Wie unterscheidet sich der Galena-Komplex von typischen Explorationsprojekten? Galena ist eine produzierende Brownfield-Mine mit etablierter Infrastruktur, die es Americas Gold & Silver ermöglicht, Entdeckungen in potenzielle Abbaustätten umzuwandeln, ohne einen völlig neuen Betrieb von Grund auf aufbauen zu müssen.
Wie verbessert die Kapazitätserweiterung die Wirtschaftlichkeit des Galena-Projekts? Höhere Förder- und Aufbereitungskapazitäten ermöglichen es dem Unternehmen, mehr Erz zu verarbeiten und gleichzeitig die Fixkosten auf eine größere Produktionsmenge zu verteilen, was potenziell die Betriebsgewinne und den Cashflow verbessert.

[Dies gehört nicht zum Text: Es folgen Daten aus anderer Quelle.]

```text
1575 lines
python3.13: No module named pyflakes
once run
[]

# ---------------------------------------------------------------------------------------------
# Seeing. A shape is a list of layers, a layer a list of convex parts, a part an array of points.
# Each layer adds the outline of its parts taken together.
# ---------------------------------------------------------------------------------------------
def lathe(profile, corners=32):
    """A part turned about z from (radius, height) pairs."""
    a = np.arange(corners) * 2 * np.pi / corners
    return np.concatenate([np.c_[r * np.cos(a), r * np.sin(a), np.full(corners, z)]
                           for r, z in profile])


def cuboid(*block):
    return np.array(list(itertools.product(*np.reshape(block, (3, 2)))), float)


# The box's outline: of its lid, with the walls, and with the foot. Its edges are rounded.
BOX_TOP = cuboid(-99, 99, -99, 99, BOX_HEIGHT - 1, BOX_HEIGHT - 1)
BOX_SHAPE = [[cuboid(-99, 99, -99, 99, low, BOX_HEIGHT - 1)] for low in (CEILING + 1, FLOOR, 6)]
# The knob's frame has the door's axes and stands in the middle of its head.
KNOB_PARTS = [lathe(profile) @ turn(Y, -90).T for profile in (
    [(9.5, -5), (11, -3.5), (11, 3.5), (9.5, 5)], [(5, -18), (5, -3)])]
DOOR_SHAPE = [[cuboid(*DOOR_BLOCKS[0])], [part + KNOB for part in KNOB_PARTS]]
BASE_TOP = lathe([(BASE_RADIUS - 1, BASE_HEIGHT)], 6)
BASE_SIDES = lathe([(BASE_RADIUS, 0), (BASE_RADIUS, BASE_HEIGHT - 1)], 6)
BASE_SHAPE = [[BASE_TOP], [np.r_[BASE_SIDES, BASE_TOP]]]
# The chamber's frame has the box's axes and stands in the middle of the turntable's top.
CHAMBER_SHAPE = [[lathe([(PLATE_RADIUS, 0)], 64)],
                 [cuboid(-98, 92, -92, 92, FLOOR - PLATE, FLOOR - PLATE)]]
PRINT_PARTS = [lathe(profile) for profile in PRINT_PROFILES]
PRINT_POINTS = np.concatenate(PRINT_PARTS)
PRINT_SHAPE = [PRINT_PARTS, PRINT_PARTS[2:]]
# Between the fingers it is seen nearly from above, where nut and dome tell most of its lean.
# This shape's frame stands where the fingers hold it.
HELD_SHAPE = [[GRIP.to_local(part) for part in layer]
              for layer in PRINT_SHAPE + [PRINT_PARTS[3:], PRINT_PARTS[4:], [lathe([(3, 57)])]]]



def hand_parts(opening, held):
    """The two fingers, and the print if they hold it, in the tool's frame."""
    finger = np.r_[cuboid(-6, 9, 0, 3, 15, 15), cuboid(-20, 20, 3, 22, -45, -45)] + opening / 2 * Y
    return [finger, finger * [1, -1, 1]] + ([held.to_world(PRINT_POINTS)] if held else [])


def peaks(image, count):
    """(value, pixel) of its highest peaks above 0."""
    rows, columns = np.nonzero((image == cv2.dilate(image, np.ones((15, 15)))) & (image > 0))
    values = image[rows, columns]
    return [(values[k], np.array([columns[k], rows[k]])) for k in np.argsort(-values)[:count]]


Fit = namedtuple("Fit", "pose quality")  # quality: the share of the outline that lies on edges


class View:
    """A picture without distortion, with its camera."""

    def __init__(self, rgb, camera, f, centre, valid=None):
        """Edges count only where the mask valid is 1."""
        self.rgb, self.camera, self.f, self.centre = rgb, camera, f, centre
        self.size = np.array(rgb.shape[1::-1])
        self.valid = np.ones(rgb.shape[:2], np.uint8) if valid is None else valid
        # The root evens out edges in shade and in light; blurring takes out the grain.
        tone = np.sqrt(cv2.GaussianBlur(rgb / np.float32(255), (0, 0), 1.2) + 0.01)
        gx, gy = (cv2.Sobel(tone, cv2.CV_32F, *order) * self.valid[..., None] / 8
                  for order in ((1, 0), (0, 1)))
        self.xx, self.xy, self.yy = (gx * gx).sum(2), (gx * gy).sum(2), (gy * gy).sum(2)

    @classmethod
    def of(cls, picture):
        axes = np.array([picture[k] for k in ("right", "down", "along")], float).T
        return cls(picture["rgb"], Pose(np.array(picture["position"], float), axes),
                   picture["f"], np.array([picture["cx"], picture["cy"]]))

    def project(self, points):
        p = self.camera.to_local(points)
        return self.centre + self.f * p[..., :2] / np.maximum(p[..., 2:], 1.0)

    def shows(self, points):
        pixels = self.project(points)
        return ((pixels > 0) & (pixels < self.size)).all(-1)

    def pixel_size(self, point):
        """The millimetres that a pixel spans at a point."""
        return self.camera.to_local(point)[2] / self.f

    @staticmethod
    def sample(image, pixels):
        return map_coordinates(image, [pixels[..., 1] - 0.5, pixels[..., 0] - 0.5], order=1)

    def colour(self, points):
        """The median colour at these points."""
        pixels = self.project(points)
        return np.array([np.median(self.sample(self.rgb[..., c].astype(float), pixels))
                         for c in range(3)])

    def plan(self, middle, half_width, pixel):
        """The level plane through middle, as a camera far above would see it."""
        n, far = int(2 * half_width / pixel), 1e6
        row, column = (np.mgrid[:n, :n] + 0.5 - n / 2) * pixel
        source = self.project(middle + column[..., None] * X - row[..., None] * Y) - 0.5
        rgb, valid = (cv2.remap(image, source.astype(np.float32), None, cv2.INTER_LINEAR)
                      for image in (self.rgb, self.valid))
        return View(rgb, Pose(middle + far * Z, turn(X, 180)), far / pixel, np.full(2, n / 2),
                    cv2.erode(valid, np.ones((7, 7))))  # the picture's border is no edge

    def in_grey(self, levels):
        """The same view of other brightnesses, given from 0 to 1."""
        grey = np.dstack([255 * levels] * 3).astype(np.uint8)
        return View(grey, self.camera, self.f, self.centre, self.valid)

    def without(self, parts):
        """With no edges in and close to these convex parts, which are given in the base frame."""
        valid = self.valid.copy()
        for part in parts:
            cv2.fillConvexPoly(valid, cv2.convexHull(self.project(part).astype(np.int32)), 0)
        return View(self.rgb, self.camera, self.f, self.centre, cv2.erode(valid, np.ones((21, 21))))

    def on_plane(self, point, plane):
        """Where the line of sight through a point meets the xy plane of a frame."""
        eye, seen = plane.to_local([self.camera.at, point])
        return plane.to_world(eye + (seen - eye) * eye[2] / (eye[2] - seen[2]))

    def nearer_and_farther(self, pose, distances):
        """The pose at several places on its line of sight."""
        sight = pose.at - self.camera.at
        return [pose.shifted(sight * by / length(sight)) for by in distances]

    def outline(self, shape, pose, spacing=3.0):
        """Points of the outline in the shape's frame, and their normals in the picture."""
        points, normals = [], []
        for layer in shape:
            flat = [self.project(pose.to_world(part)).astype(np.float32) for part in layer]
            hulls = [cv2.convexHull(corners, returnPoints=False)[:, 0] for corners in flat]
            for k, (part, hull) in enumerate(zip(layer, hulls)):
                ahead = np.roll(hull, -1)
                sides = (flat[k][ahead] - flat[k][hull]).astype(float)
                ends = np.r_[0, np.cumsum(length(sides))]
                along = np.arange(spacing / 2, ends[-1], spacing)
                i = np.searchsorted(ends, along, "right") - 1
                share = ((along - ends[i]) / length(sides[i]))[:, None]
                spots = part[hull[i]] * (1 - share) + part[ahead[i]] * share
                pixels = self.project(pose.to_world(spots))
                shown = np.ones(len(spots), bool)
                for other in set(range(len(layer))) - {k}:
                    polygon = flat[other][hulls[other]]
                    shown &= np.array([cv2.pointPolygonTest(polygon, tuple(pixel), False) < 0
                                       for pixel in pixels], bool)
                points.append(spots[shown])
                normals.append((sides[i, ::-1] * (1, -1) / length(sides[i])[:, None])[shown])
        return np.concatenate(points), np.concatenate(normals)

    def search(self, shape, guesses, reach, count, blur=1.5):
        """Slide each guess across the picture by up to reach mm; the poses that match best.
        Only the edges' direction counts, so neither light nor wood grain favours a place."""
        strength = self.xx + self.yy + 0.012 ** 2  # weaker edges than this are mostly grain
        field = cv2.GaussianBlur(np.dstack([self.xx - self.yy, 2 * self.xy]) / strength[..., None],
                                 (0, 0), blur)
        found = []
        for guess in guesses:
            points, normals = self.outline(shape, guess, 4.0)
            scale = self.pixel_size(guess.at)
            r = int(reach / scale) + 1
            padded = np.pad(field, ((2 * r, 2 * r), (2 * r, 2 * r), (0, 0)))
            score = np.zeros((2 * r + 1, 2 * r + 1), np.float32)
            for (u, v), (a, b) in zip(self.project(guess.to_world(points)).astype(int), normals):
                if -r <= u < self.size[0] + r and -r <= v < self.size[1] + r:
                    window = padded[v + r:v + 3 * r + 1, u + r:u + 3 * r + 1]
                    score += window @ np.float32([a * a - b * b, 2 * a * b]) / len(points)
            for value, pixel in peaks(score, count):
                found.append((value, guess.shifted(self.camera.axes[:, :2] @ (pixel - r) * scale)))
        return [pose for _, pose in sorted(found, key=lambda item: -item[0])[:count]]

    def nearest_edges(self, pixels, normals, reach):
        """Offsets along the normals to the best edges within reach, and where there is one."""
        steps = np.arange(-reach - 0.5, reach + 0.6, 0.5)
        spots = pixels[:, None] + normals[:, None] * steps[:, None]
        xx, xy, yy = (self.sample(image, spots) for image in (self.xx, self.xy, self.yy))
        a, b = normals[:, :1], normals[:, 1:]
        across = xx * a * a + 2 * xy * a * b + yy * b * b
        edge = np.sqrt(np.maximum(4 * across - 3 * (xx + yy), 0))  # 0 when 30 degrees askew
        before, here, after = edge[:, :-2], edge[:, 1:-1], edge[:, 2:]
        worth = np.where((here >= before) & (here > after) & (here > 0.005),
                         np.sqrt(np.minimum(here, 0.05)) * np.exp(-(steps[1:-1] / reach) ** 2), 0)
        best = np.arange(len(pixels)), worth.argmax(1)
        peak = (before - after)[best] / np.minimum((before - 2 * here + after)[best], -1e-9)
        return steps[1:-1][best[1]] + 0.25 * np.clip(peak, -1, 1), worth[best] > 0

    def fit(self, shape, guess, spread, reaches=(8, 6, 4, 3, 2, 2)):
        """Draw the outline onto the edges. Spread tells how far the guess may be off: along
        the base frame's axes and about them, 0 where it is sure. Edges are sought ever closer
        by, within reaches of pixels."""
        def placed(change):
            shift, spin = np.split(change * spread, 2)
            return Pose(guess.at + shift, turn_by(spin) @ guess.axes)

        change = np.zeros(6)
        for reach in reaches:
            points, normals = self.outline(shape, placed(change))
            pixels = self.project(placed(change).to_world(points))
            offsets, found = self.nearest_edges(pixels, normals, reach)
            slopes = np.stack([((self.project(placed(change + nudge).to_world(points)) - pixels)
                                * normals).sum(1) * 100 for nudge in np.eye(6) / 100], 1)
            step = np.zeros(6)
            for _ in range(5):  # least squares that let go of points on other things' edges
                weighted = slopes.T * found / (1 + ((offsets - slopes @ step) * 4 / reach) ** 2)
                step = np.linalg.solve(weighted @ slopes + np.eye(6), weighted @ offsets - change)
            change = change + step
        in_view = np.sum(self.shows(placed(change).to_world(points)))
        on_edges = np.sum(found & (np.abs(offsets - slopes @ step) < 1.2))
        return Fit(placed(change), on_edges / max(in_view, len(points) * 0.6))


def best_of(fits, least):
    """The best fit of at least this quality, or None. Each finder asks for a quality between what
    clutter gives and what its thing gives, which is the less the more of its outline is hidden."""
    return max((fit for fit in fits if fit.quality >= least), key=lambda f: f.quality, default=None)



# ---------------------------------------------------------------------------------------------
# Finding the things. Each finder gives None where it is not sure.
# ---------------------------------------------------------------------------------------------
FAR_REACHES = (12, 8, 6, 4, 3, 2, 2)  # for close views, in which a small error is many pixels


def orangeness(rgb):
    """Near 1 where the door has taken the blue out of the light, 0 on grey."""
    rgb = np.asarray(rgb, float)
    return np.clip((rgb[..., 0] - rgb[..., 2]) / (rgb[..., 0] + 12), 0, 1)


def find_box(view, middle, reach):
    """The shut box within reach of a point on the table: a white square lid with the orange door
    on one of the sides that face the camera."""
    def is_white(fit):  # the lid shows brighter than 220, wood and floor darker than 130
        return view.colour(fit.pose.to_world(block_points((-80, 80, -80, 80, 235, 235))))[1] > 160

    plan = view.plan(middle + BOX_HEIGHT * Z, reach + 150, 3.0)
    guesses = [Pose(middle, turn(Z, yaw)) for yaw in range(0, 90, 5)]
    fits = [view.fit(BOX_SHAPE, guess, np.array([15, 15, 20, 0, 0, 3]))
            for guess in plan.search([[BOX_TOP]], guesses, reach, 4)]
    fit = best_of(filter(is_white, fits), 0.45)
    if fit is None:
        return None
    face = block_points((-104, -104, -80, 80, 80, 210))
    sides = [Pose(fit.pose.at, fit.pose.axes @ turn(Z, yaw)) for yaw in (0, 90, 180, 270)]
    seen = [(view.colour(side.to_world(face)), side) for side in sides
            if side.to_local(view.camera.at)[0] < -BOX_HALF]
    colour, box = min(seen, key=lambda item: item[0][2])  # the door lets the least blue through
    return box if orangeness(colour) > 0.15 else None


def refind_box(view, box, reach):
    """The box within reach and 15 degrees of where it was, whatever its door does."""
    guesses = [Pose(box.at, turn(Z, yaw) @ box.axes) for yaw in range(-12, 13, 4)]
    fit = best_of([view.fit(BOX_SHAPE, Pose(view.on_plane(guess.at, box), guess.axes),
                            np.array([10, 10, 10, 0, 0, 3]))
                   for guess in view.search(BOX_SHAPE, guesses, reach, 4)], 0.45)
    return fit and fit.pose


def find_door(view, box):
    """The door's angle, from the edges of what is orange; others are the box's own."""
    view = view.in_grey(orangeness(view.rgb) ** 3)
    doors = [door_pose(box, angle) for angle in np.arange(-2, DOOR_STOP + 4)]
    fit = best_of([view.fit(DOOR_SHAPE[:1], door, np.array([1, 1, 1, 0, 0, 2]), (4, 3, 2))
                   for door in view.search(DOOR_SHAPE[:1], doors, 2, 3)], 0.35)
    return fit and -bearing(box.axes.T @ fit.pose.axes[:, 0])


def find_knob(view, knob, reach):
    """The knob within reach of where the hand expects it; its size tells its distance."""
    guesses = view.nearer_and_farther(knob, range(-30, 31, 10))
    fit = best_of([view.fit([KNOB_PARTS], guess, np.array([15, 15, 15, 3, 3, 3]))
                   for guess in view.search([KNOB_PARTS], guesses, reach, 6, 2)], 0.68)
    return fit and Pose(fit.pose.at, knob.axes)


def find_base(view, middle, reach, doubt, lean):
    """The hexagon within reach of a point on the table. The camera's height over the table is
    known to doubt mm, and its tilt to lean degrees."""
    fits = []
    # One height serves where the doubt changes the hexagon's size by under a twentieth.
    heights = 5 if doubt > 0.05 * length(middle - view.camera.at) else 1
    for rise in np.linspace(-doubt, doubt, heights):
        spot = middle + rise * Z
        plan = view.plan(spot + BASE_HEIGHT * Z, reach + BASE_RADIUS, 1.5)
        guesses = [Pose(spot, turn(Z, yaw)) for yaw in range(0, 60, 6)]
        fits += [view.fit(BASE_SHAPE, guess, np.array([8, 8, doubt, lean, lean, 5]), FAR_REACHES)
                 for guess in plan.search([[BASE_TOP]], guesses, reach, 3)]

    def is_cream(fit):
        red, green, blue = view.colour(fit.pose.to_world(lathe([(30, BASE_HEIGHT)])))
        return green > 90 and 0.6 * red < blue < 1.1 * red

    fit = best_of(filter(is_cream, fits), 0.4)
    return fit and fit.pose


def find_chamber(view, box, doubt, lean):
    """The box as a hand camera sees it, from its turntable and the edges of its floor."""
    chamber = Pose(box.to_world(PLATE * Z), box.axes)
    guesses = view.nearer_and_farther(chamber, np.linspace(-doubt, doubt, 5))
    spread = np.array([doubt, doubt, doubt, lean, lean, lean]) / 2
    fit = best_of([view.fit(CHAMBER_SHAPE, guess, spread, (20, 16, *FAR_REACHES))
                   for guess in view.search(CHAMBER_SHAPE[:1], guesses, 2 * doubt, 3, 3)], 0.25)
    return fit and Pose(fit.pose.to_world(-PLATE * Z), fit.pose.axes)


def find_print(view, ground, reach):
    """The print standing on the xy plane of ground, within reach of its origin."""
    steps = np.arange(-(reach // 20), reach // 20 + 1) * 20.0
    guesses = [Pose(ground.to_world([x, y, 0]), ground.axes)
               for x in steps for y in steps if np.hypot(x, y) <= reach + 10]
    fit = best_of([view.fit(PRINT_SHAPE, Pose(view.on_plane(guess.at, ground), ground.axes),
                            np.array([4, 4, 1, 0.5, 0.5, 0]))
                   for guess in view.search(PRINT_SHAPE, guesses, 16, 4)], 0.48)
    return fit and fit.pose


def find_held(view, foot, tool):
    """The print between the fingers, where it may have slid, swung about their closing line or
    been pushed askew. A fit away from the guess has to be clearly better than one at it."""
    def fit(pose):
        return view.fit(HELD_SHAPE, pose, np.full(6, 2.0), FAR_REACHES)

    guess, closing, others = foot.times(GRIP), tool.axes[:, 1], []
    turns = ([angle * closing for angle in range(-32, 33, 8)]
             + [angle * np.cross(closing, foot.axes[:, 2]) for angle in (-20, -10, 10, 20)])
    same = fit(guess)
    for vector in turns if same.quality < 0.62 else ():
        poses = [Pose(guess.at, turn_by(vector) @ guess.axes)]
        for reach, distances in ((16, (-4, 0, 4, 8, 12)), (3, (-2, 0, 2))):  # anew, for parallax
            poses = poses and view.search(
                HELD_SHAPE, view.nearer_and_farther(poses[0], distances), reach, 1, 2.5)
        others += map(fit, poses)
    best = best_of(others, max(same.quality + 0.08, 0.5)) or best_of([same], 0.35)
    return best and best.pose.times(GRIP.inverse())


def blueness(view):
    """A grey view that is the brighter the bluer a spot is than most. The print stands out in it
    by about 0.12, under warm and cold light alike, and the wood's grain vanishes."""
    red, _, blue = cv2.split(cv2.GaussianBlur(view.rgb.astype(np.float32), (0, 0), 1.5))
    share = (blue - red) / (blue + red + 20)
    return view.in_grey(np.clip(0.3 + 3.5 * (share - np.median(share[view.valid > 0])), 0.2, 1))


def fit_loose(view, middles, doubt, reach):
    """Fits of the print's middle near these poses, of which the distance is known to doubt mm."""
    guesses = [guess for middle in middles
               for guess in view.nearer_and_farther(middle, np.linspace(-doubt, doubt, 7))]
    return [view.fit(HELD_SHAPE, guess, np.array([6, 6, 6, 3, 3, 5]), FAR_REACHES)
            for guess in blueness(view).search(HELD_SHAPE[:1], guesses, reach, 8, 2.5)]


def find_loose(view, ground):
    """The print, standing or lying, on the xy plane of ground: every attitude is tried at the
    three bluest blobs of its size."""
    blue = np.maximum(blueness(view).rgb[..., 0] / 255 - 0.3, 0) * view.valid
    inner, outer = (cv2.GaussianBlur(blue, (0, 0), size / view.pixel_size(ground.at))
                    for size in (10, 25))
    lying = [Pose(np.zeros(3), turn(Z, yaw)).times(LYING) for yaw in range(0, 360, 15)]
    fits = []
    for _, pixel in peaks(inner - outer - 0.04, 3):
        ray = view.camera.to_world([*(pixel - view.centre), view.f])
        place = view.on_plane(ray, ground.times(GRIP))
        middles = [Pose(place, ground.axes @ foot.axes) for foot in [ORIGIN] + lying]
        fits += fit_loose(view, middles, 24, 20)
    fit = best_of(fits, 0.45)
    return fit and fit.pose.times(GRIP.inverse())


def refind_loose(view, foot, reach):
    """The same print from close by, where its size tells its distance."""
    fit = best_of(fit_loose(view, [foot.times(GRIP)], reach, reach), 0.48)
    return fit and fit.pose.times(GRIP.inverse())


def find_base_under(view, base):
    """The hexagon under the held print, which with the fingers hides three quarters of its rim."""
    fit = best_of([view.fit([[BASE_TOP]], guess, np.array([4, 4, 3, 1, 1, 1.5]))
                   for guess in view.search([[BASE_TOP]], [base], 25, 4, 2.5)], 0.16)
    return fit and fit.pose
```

Warum ist die Entdeckungsrate des Unternehmens wichtig? Americas Gold & Silver hat innerhalb von 12 Monaten vier bedeutende Entdeckungen in Galena bekannt gegeben, was darauf hindeutet, dass das Mineralisierungssystem ein langfristiges Ressourcenwachstum und eine zukünftige Verlängerung der Minenlebensdauer unterstützen könnte.
Wie wirkt sich der Langfront-Stoßbau auf die Betriebskosten aus? Der Übergang zum Langfront-Stoßbau wird voraussichtlich die Abbaukosten pro Tonne um 40 % bis 50 % senken, was die Effizienz steigert und im Laufe der Zeit eine kostengünstigere Produktion ermöglicht.